# Treating Chronic Pain in Buprenorphine Patients in Primary Care Settings

> **NIH NIH R01** · BOSTON UNIVERSITY MEDICAL CAMPUS · 2021 · $757,372

## Abstract

ABSTRACT
Nearly half a million Americans receive buprenorphine for opioid use disorder (OUD). More than 40% of those
seeking treatment with buprenorphine have pain that interferes with daily activities and affects drug treatment
outcomes, yet no effective non-pharmacological therapies exist to improve pain outcomes. Developing a novel
pain treatment is complicated by the fact that among opioid dependent patients, pain often co-occurs with
depression. We developed a collaborative primary care approach, entitled TOPPS (Treating Opioid Patients’
Pain and Sadness), in which behavioral health specialists and primary care providers share a unified plan for
addressing pain and depression in patients receiving buprenorphine. The newly developed intervention
integrates and builds upon behavior therapy for chronic pain and depression with the aim of reducing
behavioral avoidance and increasing behavioral activation. In our pilot work, we demonstrated that TOPPS
meets standards of feasibility and preliminary efficacy and, building on our R34 findings, we now propose a
randomized controlled trial of TOPPS compared to a health education contact-control condition among 250
persons with OUD recruited from two primary care-based buprenorphine programs.
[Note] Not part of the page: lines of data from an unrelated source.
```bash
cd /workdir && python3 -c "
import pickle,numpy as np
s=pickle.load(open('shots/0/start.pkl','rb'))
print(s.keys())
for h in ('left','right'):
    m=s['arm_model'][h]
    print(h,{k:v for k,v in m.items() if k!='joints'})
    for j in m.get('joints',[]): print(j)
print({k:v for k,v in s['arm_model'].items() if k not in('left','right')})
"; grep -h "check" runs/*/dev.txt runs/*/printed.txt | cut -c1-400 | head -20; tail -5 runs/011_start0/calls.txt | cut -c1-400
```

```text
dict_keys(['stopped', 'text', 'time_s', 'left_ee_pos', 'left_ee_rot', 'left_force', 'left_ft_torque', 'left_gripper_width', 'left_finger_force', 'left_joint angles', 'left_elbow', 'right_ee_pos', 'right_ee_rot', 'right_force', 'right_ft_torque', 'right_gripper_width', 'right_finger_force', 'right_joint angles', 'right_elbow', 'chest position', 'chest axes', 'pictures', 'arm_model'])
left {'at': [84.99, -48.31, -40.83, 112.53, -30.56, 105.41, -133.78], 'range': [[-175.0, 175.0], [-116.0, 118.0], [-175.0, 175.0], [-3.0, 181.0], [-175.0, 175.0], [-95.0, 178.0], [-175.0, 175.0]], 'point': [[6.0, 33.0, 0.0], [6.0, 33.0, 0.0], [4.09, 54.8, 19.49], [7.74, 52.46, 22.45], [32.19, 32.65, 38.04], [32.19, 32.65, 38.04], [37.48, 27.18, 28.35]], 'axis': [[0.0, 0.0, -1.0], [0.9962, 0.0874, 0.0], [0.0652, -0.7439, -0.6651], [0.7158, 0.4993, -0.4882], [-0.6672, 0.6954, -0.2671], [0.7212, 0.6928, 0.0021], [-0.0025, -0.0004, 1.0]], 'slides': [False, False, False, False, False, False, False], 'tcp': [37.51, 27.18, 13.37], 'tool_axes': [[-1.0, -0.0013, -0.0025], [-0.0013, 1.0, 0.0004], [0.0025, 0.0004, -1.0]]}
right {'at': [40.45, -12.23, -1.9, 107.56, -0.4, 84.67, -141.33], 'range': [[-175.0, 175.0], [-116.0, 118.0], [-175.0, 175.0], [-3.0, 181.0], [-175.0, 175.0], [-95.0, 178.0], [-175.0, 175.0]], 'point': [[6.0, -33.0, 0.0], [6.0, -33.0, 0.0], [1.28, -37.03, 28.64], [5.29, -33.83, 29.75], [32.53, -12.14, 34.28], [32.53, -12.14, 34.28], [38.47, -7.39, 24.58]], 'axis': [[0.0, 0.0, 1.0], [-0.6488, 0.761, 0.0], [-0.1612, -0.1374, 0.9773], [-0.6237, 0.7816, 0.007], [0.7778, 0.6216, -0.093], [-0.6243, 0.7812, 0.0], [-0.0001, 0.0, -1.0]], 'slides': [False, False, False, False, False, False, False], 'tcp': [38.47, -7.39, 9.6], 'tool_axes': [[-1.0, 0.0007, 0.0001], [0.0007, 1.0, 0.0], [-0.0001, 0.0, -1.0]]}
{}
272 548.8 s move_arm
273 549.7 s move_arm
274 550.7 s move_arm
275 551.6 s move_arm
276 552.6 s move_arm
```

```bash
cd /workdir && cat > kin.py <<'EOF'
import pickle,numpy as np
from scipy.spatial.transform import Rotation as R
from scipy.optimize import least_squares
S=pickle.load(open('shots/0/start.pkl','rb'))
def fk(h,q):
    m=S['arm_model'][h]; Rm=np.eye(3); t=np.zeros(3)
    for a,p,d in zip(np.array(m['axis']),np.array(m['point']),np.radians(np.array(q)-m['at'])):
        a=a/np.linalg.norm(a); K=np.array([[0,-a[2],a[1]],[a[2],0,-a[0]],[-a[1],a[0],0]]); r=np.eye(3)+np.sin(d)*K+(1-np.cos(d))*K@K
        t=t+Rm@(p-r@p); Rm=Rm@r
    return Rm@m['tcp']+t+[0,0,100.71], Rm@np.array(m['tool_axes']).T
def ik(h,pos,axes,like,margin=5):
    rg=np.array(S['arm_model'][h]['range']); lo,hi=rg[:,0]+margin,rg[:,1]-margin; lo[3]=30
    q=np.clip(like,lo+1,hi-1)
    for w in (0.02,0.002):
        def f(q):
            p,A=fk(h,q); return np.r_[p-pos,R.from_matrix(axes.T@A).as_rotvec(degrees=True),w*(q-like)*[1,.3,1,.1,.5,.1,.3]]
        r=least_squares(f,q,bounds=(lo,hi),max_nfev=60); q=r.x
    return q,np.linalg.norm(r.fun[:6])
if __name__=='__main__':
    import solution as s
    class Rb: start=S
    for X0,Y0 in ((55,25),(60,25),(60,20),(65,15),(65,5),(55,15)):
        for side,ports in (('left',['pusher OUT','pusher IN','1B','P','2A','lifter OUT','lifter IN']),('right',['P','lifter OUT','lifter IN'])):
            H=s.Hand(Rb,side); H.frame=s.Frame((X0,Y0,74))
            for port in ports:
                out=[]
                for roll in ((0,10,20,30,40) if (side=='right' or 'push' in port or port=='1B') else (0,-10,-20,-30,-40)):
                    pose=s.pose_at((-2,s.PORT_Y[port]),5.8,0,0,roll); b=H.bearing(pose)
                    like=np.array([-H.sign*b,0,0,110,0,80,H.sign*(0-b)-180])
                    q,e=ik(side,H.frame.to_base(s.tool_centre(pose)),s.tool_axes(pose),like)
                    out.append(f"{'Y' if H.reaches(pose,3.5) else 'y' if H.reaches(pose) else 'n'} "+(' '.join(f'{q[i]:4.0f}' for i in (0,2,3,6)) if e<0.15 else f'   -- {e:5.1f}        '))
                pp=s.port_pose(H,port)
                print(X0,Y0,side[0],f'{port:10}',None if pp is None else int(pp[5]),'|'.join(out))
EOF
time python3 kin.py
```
We will provide both
interventions over three months and follow participants for a total of 12 months in order to observe both short-
term and longer-term effects of TOPPS. P
ain-related
interference with physical and psychosocial functioning
(“pain interference”), pain severity and depression will be the primary outcome variables assessed, and
buprenorphine treatment retention will be the secondary outcome variable. Our goal is for this research to
result in the incorporation into buprenorphine care of theoretically-driven, empirically-tested therapy for patients
with pain and depressive symptoms. We believe that TOPPS will lead to improved pain, depression, and
substance use outcomes, and can utilize providers available within buprenorphine programs, broadening the
disseminability of this novel intervention and heightening its public health impact nationally and internationally.

## Key facts

- **NIH application ID:** 10098313
- **Project number:** 5R01DA045695-03
- **Recipient organization:** BOSTON UNIVERSITY MEDICAL CAMPUS
- **Principal Investigator:** Michael D Stein
- **Activity code:** R01 (R01, R21, SBIR, etc.)
- **Funding institute:** NIH
- **Fiscal year:** 2021
- **Award amount:** $757,372
- **Award type:** 5
- **Project period:** 2019-02-15 → 2024-01-31

## Primary source

NIH RePORTER: https://reporter.nih.gov/project-details/10098313

## Citation

> US National Institutes of Health, RePORTER application 10098313, Treating Chronic Pain in Buprenorphine Patients in Primary Care Settings (5R01DA045695-03). Retrieved via AI Analytics 2026-05-22 from https://api.ai-analytics.org/grant/nih/10098313. Licensed CC0.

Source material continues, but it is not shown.